Neu veröffentlichte Chats werfen ein schiefes Licht auf Postenbesetzungen in der Justiz. Konkret geht es um die Oberstaatsanwaltschaft (OStA) Wien, in welcher Ex-Justizminister Wolfgang Brandstetter 2014 seine Wunschkandidatin als Chefin installiert haben soll. Aber das war nicht die einzige umstrittene Personalie Brandstetters.
KURIER: 2014 haben Sie Eva Marek als Chefin der Oberstaatsanwaltschaft installiert. 2015 haben Sie einem Abteilungsleiter einen Karrieresprung verweigert. Das wurde am Verwaltungsgericht verhandelt. Der Richter urteilte, Sie hätten „grob unsachlich“ gehandelt. Keine Visitenkarte für Ihre Personalpolitik ...

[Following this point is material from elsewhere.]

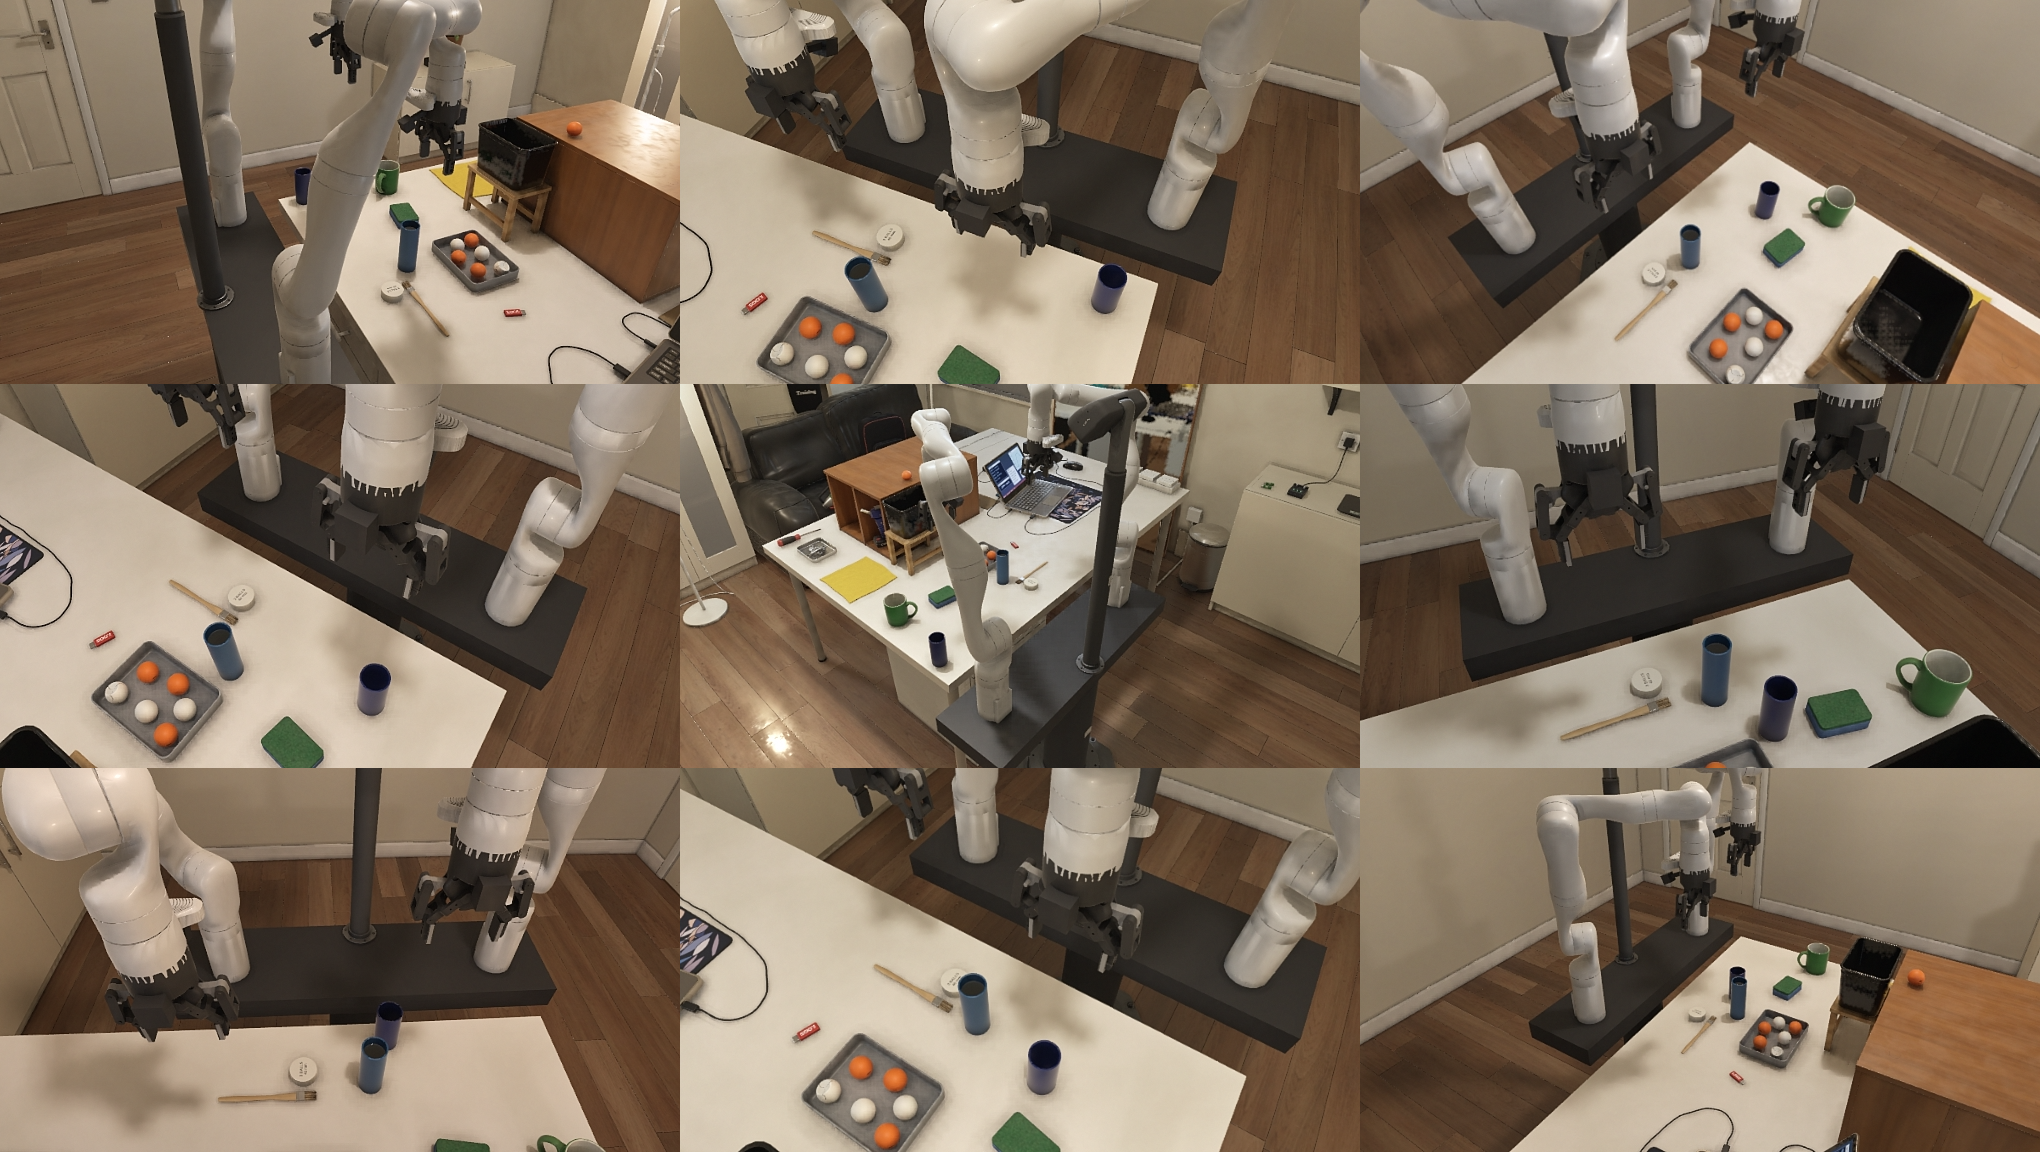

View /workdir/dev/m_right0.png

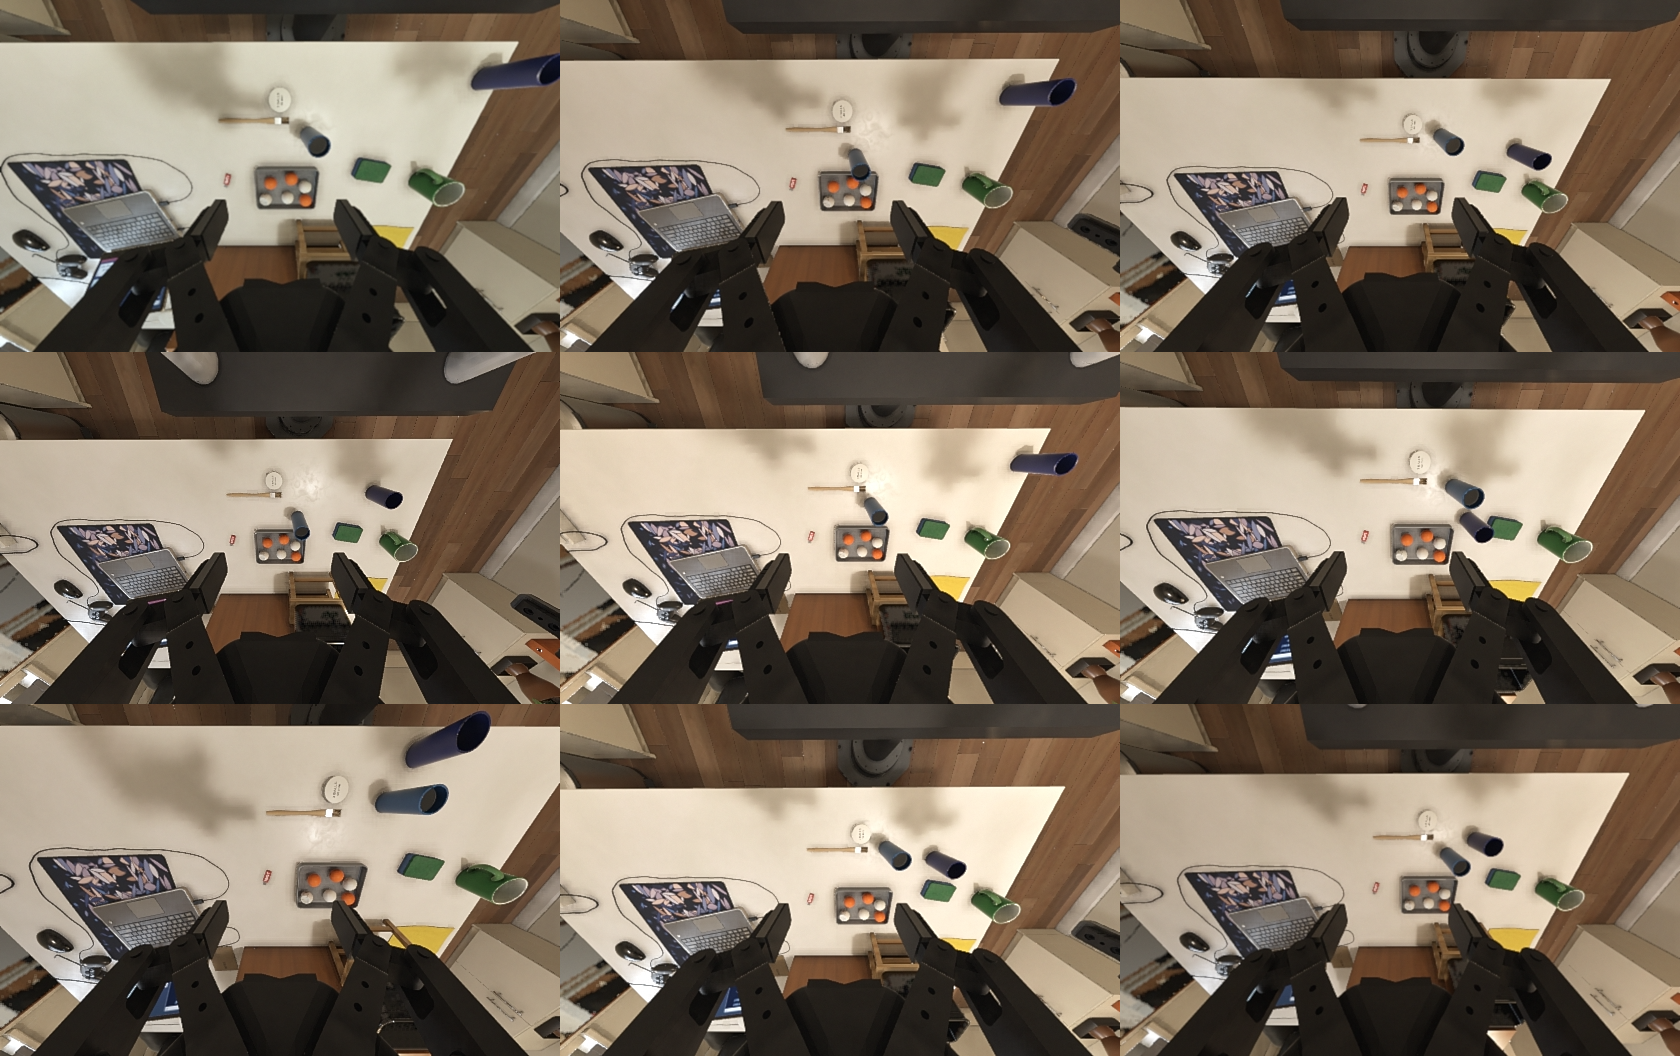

Wolfgang Brandstetter: Genaugenommen habe nicht ich Eva Marek bestellt. Der Justizminister kann nur einen Besetzungsvorschlag machen, die Ernennung erfolgt durch den Bundespräsidenten. Ich musste Hunderte Personalentscheidungen treffen – die meisten waren unstrittig. Ich stehe hundertprozentig zu meinem Vorschlag. Dafür gab es gute, sachliche Gründe. Das werde ich im U-Ausschuss auch gerne erklären. Dasselbe gilt für die vom KURIER aufgegriffene interne Entscheidung über die Leitung einer Abteilung. Da gab es nach meiner Erinnerung immer wieder massive Beschwerden, vor allem darüber, dass der frühere Abteilungsleiter speziell Nichtakademiker schlecht behandelte. Um dies zu verifizieren, wurden dem Hearing über die Neubesetzung bewusst auch Nichtakademiker beigezogen, worüber sich dieser Richter sehr echauffierte. Dies kam auch im Hearing, bei dem eine fachlich hervorragende und sozial kompetente Bewerberin deutlich überzeugte, heraus. Soziale Kompetenz war für mich eben auch immer ein wichtiges Entscheidungskriterium. Mein Chauffeur war übrigens nicht beim Hearing, aber das ist nur eine der falschen Darstellungen des unterlegenen Bewerbers, gegen die ich mich in dem von ihm angestrengten Verwaltungsverfahren leider nicht wehren konnte, weil ich dort keine Parteistellung und kein Parteiengehör hatte. Grotesk, das Ganze.
Wie kann es passieren, dass Sie keine Ladung bekamen?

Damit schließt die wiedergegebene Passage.